What Happened?
On March 20, 2019, the SEC adopted amendments to modernize and simplify disclosure requirements for public companies. Specifically, the SEC adopted amendments to modernize its disclosure requirements for public filings in a way that the SEC believes will minimize the costs and burdens on public companies while continuing to provide all material information to investors.
Why It Matters
Investors will benefit from these new amendments as they eliminate out-of-date, repetitive and unnecessary disclosure, and should simplify the process by which they assess material information. The SEC hopes investors will benefit from its work to improve disclosure, as they focus on modernizing their disclosure system to meet the expectations of today’s investors while eliminating unnecessary costs and burdens.
The Amendments
The amendments are consistent with the SEC’s mandate under the FAST Act, and are based on recommendations in the SEC staff’s FAST Act Report and an overall review of the SEC’s disclosure rules.
Specifically, the amendments will (i) allow companies to redact confidential information from most exhibits without filing a confidential treatment request, (ii) provide more flexibility in the discussion of historical periods in Management’s Discussion and Analysis, known as the MD&A, by removing the requirement to include a discussion about the earliest of the three years in such section and allowing a company to tailor their presentation in a way meaningful to investors, not just based on year-over-year comparisons and (iii) incorporate technology to improve access to information on the cover page of certain filings. In addition, the amendments will streamline the cover pages to public companies’ filings, so investors will be able to identify the national stock exchange and trading symbol without having to read the entire filing.
Some Thoughts
These amendments will serve as a useful step towards the SEC’s goal of simplifying and cleaning up public company disclosures; however, some these amendments will have more of an impact than others.

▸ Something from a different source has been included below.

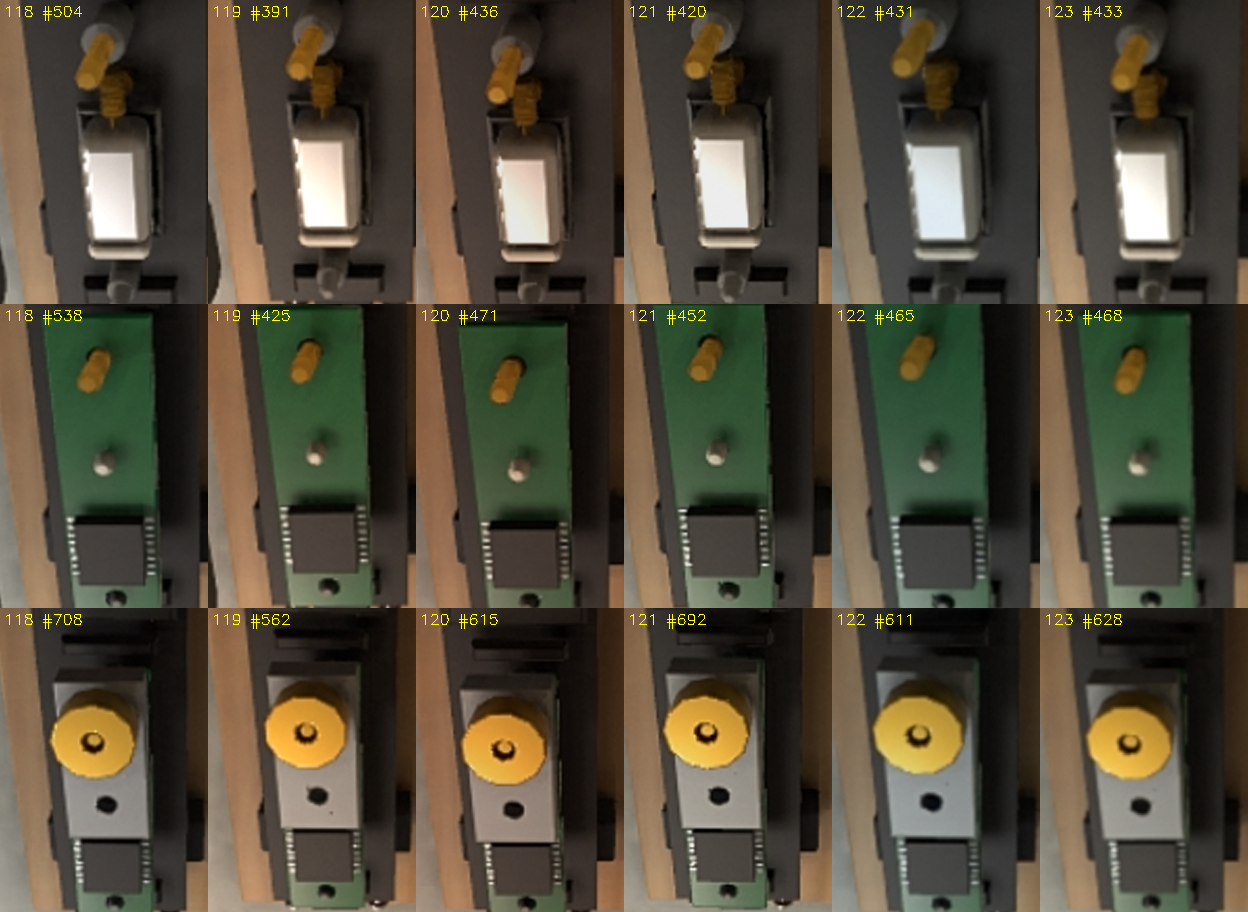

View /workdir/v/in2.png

We believe the most notable amendment will be the omission of confidential information from most exhibits without filing a confidential treatment request. These requests, known as CTRs, are time-intensive and require approval from the SEC, which can take 30 days or more. The major pitfall for these CTRs is that the SEC will not declare a company’s pending registration statement effective while a CTR is being reviewed, which, of course, can delay, or cause a company to lose, its ability to raise much needed capital. With this amendment, companies will be able to redact appropriate confidential information based on extensive and longstanding SEC guidance without causing any delay to their capital raising efforts.
We expect that the amendments related to the MD&A section will have a lesser impact on public disclosure. While the SEC believes companies will benefit from increased flexibility regarding their MD&A presentation, we expect most companies to continue to disclose their financial results in a manner consistent with their prior filings, including year-over-year-comparisons, because such presentations are familiar to investors and are appropriate methods for such disclosure. It is also important to note that smaller reporting companies are able to disclose two years of financial statements instead of three years, so the amendment to omit the earliest of three years in the MD&A will not have an impact on their filings.
What Happens Next?
These amendments take effect 30 days after they are published in the Federal Register, except that the amendments relating to the redaction of confidential information in certain exhibits will go effective upon publication in the Federal Register.